The MEP plot of electrostatic potential mapped on the constant electron density surface displaying electrostatic potential distribution is shown in Fig. S4. The most negative electrostatic potential surfaces are represented as the red color that is expected to be sites of protonation and nucleophilic attack, whereas most positive electrostatic potential specifies the blue color and the green denotes regions of zero potential. The color code of this map is in the range between − 5.729e−2 to + 5.729e−2. The negative region is mainly localized from nitro group oxygen atoms, whereas the positive region lies in the amino group H (− NH2) atoms of the ANP molecule and aromatic C-H of the DNP molecule (Fig. S4).
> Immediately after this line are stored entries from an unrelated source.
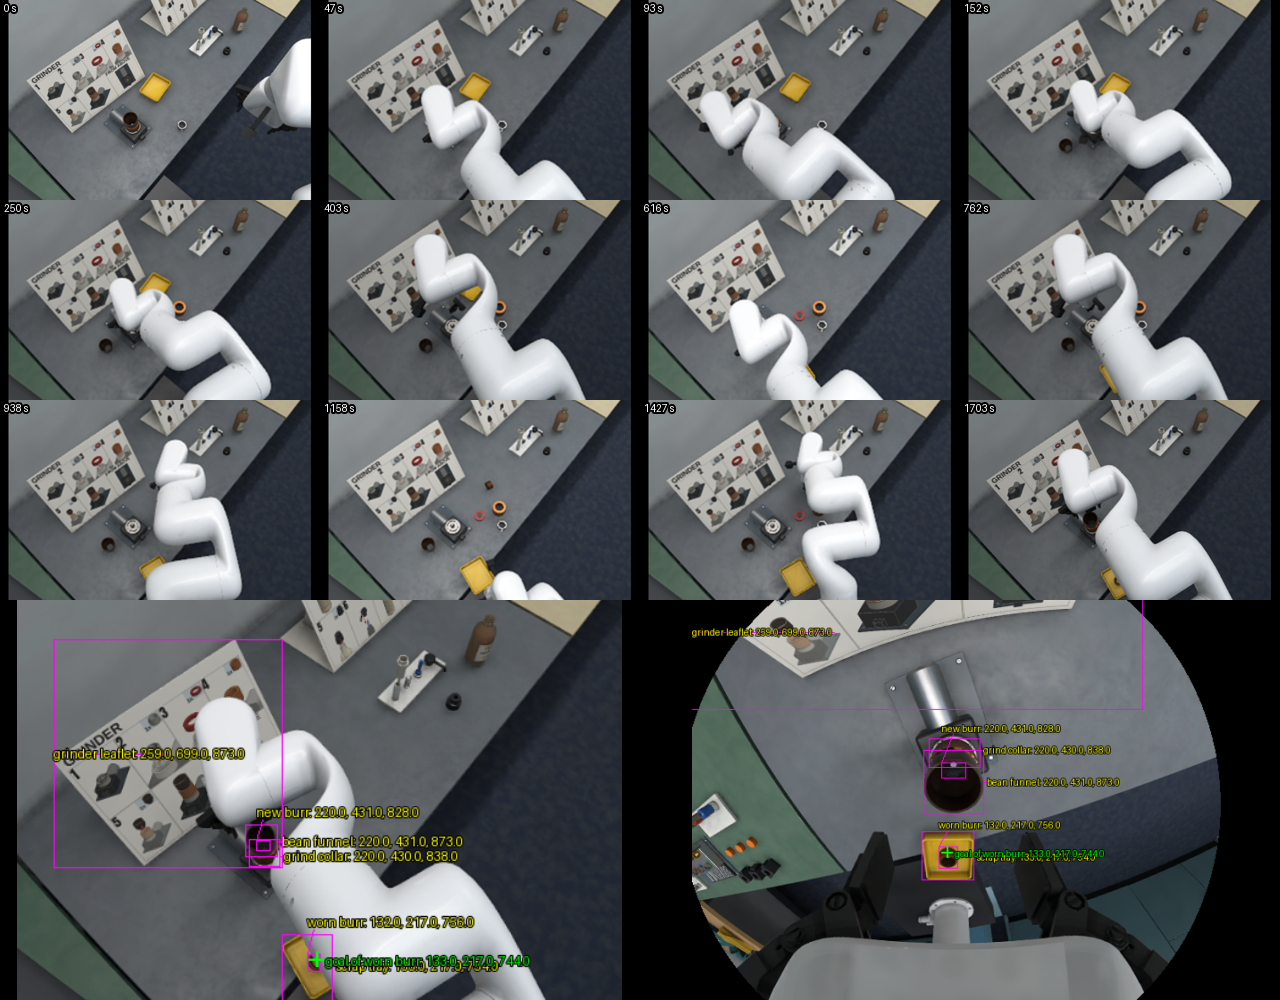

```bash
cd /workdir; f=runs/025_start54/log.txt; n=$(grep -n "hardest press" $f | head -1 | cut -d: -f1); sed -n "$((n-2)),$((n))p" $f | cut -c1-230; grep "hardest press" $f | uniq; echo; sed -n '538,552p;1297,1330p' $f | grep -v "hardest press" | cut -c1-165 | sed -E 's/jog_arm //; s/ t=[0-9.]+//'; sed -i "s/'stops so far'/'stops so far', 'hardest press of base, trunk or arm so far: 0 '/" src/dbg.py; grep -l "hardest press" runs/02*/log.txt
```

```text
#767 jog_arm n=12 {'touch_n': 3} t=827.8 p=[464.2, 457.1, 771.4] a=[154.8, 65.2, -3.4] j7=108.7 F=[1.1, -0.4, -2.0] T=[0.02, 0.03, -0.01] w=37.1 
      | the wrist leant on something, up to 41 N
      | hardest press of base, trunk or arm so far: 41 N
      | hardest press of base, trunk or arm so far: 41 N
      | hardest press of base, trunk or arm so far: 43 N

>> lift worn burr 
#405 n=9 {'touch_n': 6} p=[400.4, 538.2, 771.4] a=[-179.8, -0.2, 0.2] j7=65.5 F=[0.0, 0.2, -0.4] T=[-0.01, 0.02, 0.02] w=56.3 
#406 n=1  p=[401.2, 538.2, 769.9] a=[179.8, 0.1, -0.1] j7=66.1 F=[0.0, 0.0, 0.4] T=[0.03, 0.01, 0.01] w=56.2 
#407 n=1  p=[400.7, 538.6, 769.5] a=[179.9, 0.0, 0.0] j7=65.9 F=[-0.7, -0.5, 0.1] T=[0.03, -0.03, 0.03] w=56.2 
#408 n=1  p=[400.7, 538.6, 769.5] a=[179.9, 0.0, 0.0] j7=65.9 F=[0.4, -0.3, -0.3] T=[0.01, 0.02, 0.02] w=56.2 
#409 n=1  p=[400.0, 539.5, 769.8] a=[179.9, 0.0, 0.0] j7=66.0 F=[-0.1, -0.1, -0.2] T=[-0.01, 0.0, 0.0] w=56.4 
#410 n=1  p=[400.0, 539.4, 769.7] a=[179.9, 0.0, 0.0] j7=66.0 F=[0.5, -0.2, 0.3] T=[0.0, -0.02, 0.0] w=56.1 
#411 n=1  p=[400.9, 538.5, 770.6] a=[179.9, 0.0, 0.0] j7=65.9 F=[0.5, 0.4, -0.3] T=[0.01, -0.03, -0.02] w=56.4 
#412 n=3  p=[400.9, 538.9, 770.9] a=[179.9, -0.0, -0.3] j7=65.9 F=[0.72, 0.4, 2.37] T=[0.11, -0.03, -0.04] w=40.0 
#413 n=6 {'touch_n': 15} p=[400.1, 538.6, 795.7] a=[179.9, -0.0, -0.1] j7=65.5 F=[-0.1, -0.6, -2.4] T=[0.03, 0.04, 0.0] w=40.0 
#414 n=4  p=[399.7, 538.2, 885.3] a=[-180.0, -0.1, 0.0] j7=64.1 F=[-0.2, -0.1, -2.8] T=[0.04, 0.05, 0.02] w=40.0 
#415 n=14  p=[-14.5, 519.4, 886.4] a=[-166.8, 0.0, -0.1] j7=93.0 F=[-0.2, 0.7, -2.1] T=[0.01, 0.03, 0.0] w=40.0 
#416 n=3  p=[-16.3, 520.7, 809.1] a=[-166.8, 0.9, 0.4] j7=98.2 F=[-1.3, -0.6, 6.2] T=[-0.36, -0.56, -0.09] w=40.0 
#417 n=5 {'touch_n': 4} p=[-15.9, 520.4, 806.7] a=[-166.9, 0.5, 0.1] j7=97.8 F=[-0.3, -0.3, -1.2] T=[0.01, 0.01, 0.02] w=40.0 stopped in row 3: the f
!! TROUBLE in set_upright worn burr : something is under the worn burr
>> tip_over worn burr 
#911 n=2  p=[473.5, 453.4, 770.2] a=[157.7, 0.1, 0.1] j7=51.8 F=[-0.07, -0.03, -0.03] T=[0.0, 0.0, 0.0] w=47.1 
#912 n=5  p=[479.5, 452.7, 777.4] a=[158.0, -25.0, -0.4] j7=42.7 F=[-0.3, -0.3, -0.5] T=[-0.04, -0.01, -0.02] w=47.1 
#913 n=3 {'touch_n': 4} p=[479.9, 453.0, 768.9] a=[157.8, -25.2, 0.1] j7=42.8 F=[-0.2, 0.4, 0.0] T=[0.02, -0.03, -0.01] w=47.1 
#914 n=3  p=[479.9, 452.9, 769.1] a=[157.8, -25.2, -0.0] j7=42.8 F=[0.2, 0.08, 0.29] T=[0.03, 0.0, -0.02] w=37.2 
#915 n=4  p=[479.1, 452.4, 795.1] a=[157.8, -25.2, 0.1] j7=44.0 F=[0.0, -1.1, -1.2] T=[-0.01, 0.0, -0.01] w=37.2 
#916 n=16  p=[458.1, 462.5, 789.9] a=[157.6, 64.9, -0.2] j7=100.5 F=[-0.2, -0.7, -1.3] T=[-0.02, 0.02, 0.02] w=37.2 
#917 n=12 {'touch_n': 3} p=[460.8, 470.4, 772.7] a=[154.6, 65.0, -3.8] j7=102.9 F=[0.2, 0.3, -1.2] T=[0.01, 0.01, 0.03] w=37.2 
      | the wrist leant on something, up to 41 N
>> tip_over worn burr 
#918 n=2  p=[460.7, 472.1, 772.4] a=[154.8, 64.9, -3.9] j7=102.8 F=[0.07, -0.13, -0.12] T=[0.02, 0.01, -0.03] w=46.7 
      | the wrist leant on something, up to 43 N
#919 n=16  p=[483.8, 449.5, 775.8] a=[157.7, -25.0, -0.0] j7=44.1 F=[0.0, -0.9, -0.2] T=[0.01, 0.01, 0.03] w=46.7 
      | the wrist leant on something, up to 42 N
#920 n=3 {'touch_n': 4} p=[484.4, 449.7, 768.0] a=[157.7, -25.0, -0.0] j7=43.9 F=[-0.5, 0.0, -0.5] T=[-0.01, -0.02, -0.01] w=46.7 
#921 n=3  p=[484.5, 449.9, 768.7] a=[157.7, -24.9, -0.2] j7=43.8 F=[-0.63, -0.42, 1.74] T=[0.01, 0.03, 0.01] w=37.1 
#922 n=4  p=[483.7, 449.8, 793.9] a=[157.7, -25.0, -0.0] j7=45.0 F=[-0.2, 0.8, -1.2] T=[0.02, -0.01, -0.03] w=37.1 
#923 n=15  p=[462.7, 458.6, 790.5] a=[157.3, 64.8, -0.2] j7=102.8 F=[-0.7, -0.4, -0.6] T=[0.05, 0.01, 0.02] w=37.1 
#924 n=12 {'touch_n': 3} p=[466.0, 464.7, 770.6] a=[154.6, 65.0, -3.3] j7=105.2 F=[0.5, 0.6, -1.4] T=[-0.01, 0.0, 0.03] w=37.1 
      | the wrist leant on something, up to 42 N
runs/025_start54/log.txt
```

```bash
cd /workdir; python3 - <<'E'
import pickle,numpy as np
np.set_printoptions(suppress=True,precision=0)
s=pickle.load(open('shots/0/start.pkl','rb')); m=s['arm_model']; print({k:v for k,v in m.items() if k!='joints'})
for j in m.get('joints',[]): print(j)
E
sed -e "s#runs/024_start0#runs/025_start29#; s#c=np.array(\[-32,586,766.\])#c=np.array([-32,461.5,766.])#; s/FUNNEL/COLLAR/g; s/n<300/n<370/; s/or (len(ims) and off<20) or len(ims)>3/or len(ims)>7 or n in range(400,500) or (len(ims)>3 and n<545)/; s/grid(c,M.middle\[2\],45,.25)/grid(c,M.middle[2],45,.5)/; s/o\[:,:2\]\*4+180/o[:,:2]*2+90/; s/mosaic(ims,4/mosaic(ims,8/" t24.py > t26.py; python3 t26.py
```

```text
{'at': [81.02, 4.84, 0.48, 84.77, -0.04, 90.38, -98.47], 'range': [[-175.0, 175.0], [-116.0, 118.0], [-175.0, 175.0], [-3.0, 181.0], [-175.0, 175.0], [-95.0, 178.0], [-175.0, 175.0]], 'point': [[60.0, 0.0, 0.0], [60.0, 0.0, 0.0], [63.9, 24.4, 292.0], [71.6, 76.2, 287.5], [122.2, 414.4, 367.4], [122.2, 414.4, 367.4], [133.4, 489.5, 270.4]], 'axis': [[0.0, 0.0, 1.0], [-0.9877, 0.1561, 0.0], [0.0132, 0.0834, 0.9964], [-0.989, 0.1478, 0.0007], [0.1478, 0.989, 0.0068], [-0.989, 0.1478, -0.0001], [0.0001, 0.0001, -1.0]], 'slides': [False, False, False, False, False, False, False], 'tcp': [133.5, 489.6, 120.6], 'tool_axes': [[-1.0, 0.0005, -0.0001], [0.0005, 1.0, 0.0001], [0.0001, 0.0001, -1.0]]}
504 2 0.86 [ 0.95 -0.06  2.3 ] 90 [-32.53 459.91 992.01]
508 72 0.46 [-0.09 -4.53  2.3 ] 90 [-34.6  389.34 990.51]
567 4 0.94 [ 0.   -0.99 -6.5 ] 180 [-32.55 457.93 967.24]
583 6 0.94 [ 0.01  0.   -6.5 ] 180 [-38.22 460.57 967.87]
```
The circular red spots indicate the short hydrogen bonding contacts are visualized by Hirshfeld surface maps (Fig. 8).

Conclusions

Single crystals 2-amino-5-nitropyridine-2,4-dinitrophenol were successfully grown and characterized by spectroscopic and single-crystal X-ray diffraction techniques. The crystallographic data indicate that the title compound crystallizes in the monoclinic system with centrosymmetric space group P21/n. Minimum absorbance in the visible region coupled with high first-order molecular hyperpolarizability (β) in comparison with standard urea reveals good microlevel NLO response of the title compound. Prominent O•••H/H•••O interactions contribute to microlevel nonlinearity. Substitution of suitable donor–acceptor groups in the aromatic ring could make it SHG-active. Molecular electrostatic potential surfaces visualize the relative polarity and population analysis suggests the possibility of inter- and intramolecular charge transfer interactions responsible for observed nonlinearity.